유치권 포기대가 합의금이 부동산 매각대금의 일부인지 여부[국승]
Whether the agreed price for waiver of a lien is part of the proceeds from the sale of real estate
Although the medical facility acquisition price and the lien holder are paid as agreed money in form, this disposition is legitimate as real estate sale price in return for real estate sale.
Article 6 (Supply of Goods)
Article 13 (Tax Base of the former Value-Added Tax Act)
1. The plaintiff's claim is dismissed.
2. The costs of lawsuit shall be borne by the Plaintiff.
The Defendant’s imposition of value-added tax of KRW 153,95,230 for the second period of 2005 against the Plaintiff on January 2, 2007 is revoked.
1. Details of the disposition;
[Evidence] Each of Gap 1-1, 2, 3-1 to 9, 18-1, 2, 19-1, 2, 19-2, 1, 3, 4-1 and 2, and the purport of the whole pleadings
A. On May 2, 2003, the Plaintiff completed the registration of creation of a neighboring mortgage on three lots and the above ground hospital buildings (including new construction around April 2003; hereinafter referred to as “the instant real estate”), including the above land and hospital buildings, located in the ○○○○○○○○-7 large scale 8471m2 and three lots and three lots and three lots and three lots of land owned by Kim Chang-gun, Jeon Chang-gun, Kim Chang-gun (hereinafter referred to as “the instant real estate”).

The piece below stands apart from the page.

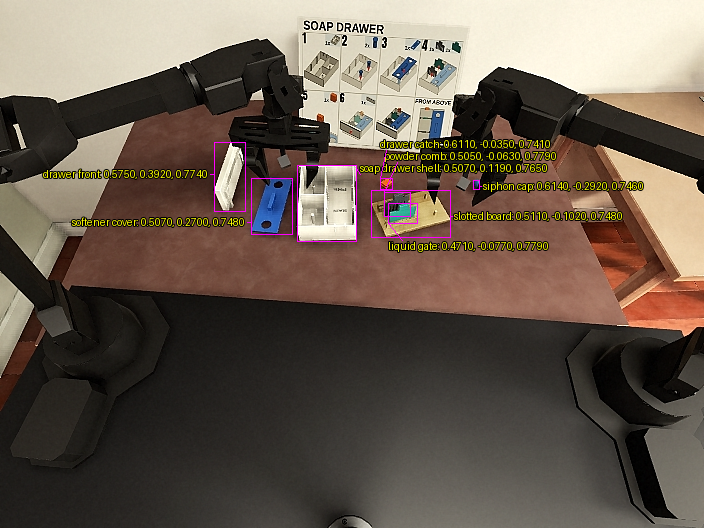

B. However, around early 2004, the Plaintiff used the instant real estate as a leased property after receiving a successful bid in 1850 million won on June 10, 2005 and completing the registration of transfer of ownership with the completion of the compulsory auction and the voluntary auction procedure commenced by the creditors of Kim○, including the Plaintiff, and the creditors of the construction cost related to the construction of the hospital building in Kim Jong-ho occupy the hospital building with the title as the title to the hospital building and reported the lien to the executing court.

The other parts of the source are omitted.